Foram uma das novidades da época 2011-2012, mas as bolas oficiais das competições organizadas pela Associação de Futebol de Beja (AFB) estão longe de “encherem as medidas” a grande parte dos treinadores do campeonato distrital da 1ª divisão.
Fornecidos pela marca Strike, os modelos “Orlando” (para relvados) e “Michigan” (para pelados e futebol de sete) são criticados por terem pouca qualidade e não favorecerem o espectáculo nos campos de futebol do distrito.
“Os jogadores e as equipas terem de jogar com bolas que foram escolhidas por pessoas que estão sentadas numa cadeira e, eventualmente, nunca deram um pontapé na ‘redondinha’ é complicado. Acho que a iniciativa foi positiva, mas a escolha não foi feliz”, diz ao “CA” Francisco Fernandes, treinador do líder do campeonato, o FC Castrense, que realiza as suas partidas em casa num campo relvado.
O mesmo sucede com o Desportivo de Beja, onde o jogador-treinador da equipa também reconhece que as bolas “podiam ser melhores” e acabam por não “favorecer o espectáculo”.
“Poderão ter alguma qualidade quando são novas, mas a partir do momento em que começam a ser batidas e utilizadas vão-se degradando e muito”, frisa Nelson Teixeira.
Os reparos às bolas escolhidas pela AFB continuam quando trocamos os relvados naturais pelos mais recentes sintéticos.
“A bola não rola, salta muito… Se a qualidade do futebol já não é muito boa, quando a bola não ajuda mais complicado ficam as coisas”, sublinha Fernando Piçarra, do Vasco da Gama.
“A nossa impressão não é globalmente muito positiva, mas também não é negativa”, contrapõe Fernando Candeias, do Milfontes, que sempre vai acrescentando: “A ideia inicial de todos os clubes disporem da mesma qualidade de bolas faz algum sentido. Mas foi pena só terem sido consultadas as direcções e não os treinadores ou os jogadores”.
As opiniões mais favoráveis às bolas oficiais dos campeonatos da AFB acabam por vir dos técnicos que trabalham nos cada vez mais raros campos pelados. Mas até aí há quem aponte defeitos aos esféricos!
“Temos consciência de que as bolas podiam ser melhores, se bem que as de relva até não são más de todo. Agora as bolas de pelado são muito ‘ruinzinhas’! É uma bola que fica muito oval, foge muito… Podia ter outra qualidade”, afirma Careca, treinador do Panóias.
Bem mais elogioso é o seu homólogo do Rosairense!
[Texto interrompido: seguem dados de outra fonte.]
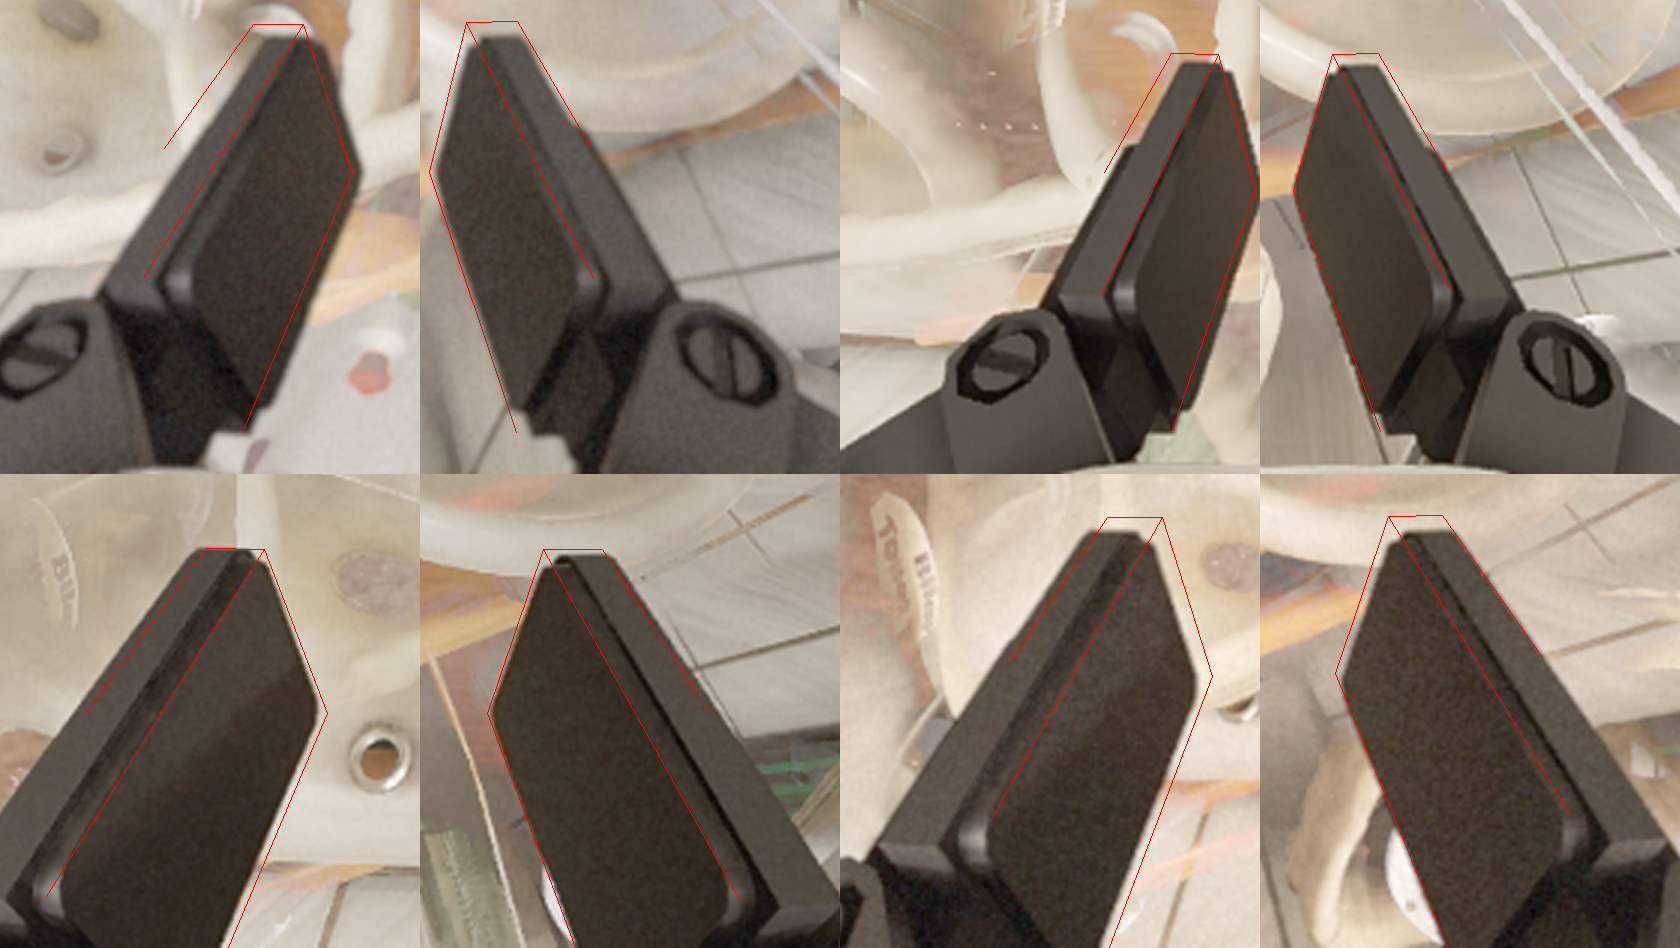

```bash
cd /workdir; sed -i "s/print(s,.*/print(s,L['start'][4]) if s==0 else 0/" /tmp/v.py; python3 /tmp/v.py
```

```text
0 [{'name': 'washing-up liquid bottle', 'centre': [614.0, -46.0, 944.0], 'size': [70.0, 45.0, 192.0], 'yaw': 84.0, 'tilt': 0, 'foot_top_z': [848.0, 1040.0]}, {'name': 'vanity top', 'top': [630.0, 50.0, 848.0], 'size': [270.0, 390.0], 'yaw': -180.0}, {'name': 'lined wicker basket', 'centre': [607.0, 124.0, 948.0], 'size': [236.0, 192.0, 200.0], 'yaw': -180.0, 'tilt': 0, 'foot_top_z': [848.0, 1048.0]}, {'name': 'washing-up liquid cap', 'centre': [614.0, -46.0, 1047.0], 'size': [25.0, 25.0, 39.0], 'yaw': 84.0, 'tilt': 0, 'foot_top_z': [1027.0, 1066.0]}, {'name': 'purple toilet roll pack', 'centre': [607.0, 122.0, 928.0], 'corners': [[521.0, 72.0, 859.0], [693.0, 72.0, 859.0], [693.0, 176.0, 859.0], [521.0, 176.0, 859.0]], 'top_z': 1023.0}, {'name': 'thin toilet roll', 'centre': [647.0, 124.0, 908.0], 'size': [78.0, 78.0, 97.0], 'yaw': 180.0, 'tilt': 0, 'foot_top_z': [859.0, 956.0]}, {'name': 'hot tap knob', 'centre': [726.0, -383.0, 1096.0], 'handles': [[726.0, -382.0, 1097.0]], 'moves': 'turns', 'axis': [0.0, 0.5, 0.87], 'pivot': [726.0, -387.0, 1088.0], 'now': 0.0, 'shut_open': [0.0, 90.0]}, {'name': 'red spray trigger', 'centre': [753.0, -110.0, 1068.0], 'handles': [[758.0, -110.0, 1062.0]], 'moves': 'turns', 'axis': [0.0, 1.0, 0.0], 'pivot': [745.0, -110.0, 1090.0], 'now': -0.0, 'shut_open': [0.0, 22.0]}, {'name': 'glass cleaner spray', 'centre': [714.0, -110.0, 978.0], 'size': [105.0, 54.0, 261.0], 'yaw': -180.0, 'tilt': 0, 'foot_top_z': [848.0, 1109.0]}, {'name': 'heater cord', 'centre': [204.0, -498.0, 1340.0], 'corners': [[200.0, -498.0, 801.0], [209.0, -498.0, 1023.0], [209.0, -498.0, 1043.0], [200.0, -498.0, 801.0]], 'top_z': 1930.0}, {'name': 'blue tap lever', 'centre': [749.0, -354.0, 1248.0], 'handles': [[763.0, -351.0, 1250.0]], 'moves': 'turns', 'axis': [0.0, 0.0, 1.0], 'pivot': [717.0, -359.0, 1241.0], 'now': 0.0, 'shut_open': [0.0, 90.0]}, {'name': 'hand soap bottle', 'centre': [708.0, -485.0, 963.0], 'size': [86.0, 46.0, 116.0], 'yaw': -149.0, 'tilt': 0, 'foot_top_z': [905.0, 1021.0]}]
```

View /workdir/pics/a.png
“Foi uma boa iniciativa da AFB. É que nos anos passados havia clubes com bolas belíssimas e outros com bolas em que parecíamos estar a jogar no tempo do Eusébio. Assim, equilibrou-se a qualidade das bolas. E no nosso caso, como trabalhamos mais com bolas de pelado, não temos razões de queixa”, garante David Guerreiro, que apenas aponta o facto do preço das bolas ser relativamente exagerado.
Contactado pelo “CA”, o presidente da AFB mostrou-se surpreendido com as críticas apontadas pelos técnicos às bolas utilizadas no “Distritalão”.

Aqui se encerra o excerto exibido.